Methods: Patients with HIV RNA levels >5000 copies/mL
and no resistance to EFV, TDF or FTC were eligible for a blinded randomized
study of RAL (400 mg twice daily) vs EFV (600 mg every hour of sleep), each
with TDF/FTC. Stratification was by screening RNA (≤/> 50,000 copies/mL)
and hepatitis status. Results for the primary and secondary endpoints (percentage
of patients achieving RNA <50 copies/mL and <400 copies/mL at week 48,
and change from baseline in CD4 cell count at week 48) were summarized within
several prespecified subgroups in order to further characterize the effect of
RAL. Summary statistics were provided by treatment group within each subgroup
using the observed failure approach.
Results: Of 563 treated patients, 19% were female
and 58% were non-white; region of residence was Latin America (35%), North
America (31%) and EU/Australia (23%); median age was 37 years; 53% had vRNA >100,000
copies/mL, 48% had CD4 counts <200 cells/mm3 at entry, and 19%
were infected with non-subtype B HIV. RAL and EFV had virologic efficacy that
was generally consistent across baseline demographic factors.
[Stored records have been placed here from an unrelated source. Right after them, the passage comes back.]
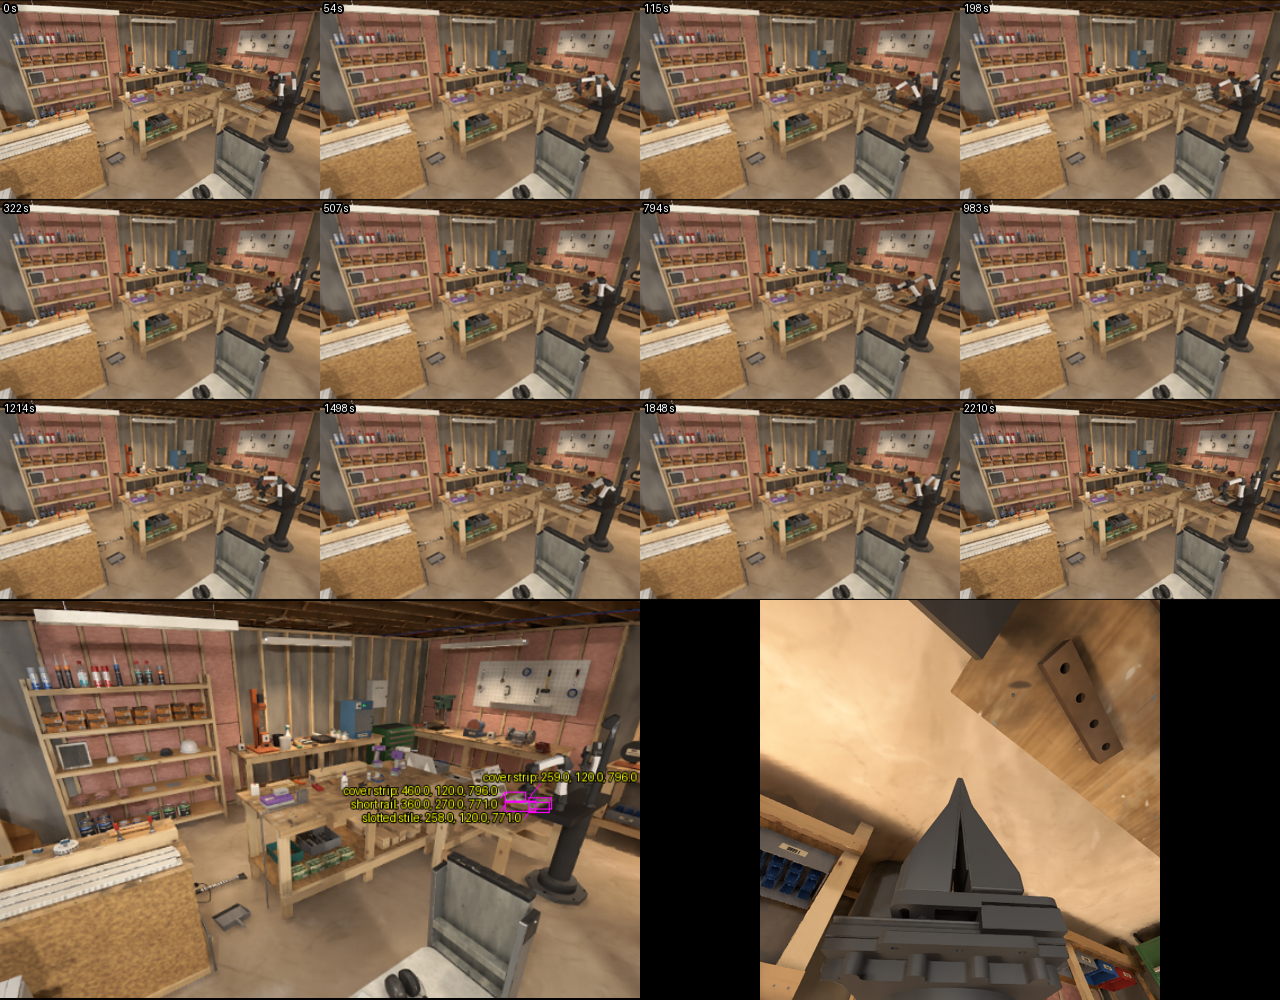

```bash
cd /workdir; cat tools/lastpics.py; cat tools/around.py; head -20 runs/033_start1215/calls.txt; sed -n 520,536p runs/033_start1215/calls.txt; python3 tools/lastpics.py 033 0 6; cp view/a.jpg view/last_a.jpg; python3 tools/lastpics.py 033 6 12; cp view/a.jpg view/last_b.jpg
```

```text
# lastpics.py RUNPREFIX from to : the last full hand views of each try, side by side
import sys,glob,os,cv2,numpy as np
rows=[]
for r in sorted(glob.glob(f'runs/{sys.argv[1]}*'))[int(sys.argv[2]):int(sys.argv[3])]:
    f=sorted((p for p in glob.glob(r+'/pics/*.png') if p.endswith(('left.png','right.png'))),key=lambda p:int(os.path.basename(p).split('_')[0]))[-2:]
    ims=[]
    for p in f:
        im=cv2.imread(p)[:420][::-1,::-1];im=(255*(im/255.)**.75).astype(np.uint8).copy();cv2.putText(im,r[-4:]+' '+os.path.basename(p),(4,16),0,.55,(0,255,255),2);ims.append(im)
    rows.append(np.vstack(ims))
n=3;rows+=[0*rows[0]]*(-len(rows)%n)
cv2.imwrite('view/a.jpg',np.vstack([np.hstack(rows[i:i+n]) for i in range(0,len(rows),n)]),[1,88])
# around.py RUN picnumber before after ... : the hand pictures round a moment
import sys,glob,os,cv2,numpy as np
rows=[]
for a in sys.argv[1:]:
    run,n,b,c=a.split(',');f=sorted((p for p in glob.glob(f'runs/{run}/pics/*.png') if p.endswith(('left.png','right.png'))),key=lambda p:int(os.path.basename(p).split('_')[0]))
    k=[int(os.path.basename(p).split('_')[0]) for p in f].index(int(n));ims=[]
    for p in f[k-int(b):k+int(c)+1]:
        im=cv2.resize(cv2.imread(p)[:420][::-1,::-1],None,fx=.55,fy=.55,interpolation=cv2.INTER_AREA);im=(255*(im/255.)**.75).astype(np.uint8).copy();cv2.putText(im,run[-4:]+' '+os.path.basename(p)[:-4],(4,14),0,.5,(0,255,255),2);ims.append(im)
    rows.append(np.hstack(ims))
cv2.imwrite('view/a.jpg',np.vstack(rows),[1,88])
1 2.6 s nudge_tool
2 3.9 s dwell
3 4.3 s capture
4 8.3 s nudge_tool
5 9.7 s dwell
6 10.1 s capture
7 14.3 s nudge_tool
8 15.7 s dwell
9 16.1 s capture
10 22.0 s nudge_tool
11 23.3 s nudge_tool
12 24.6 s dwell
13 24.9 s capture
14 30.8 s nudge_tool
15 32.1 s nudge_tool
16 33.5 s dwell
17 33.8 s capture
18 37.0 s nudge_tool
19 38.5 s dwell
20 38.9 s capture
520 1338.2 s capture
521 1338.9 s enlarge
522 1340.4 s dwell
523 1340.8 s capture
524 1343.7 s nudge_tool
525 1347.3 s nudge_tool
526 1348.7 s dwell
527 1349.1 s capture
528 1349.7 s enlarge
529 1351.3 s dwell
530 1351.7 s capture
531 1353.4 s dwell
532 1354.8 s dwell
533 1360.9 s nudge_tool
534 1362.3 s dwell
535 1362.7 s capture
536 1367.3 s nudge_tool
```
The table
summarizes the proportion of patients with vRNA <50 copies/mL at week 48 by
selected baseline factors. RAL demonstrated greater CD4 cell increases than EFV
at week 48 that was consistent across baseline demographic factors. RAL was in
general well tolerated.

Conclusions: RAL demonstrated consistent virologic
and immunologic efficacy across demographic and all baseline prognostic factors
including baseline plasma vRNA >100,000 copies/mL, baseline CD4 ≤50
cells/mm3, gender/racial groups, and viral subtypes.